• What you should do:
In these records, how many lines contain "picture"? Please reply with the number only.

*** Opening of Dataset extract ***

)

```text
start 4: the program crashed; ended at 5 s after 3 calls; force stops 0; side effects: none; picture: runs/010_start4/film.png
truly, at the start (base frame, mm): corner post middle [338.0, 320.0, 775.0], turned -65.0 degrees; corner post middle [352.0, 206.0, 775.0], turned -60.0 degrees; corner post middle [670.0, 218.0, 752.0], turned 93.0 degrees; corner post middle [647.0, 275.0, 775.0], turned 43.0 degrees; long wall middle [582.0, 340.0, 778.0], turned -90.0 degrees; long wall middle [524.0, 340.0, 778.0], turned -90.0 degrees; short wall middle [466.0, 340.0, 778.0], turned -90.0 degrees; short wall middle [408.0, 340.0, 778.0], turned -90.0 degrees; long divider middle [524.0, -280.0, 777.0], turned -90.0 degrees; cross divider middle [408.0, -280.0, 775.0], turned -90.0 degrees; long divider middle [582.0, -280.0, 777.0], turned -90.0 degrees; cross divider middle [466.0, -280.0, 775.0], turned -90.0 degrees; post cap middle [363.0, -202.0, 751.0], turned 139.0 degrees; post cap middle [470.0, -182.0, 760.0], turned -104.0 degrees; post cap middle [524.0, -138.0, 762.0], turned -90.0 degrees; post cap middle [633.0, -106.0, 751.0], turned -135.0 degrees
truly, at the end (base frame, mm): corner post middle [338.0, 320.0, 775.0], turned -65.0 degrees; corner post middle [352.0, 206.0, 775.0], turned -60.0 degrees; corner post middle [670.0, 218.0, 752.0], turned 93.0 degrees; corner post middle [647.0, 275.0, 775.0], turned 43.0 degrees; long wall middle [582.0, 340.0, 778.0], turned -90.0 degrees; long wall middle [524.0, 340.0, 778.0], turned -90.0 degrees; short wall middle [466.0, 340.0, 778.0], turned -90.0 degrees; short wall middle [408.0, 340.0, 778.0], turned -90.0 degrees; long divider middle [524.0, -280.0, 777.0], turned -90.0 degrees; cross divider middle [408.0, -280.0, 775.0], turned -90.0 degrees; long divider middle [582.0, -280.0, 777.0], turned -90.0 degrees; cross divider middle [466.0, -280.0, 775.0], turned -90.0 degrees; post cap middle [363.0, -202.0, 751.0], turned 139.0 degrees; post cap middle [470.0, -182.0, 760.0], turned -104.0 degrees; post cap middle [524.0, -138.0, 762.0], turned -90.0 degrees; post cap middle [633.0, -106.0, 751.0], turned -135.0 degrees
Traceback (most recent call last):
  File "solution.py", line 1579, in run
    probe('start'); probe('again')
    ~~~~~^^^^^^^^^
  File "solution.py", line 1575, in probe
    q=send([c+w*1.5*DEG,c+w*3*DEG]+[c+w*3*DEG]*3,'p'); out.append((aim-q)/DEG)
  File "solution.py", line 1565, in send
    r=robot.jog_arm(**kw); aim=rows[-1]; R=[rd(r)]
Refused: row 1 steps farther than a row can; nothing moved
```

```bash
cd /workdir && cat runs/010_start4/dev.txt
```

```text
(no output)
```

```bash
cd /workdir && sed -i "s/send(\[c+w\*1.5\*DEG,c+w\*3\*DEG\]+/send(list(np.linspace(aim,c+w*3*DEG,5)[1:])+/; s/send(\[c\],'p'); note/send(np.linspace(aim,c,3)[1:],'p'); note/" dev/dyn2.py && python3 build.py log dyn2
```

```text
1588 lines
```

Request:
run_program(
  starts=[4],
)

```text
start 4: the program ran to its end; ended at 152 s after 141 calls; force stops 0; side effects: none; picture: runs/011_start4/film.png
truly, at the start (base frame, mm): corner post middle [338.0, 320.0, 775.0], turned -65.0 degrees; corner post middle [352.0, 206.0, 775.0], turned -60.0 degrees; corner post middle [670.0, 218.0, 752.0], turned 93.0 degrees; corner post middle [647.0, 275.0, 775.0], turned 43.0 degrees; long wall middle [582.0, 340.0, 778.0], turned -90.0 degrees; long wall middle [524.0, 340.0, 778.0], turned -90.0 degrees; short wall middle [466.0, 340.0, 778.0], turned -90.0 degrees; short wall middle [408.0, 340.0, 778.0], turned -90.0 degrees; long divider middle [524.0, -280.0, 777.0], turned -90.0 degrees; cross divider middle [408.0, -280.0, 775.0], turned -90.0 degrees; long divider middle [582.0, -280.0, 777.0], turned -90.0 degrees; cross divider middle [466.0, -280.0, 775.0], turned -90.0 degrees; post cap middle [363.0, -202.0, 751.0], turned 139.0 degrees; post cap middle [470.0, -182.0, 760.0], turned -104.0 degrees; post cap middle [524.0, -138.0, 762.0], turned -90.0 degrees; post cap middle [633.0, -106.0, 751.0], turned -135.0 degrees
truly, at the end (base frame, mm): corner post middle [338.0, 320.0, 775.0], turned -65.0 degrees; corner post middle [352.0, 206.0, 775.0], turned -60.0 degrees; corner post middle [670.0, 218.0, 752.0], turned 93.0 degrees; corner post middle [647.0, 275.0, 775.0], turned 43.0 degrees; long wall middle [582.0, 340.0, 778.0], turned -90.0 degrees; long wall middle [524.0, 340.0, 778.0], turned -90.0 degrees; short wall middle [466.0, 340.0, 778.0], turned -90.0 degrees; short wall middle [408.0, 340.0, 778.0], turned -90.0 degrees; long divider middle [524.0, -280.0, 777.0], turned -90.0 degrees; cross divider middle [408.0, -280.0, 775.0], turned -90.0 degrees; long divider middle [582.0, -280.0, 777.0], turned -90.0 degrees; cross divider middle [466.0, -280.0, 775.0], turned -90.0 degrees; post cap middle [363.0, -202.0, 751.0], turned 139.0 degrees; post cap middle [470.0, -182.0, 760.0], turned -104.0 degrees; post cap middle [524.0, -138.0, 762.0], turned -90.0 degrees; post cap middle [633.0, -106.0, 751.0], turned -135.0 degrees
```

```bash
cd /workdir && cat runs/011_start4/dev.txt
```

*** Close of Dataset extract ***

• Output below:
2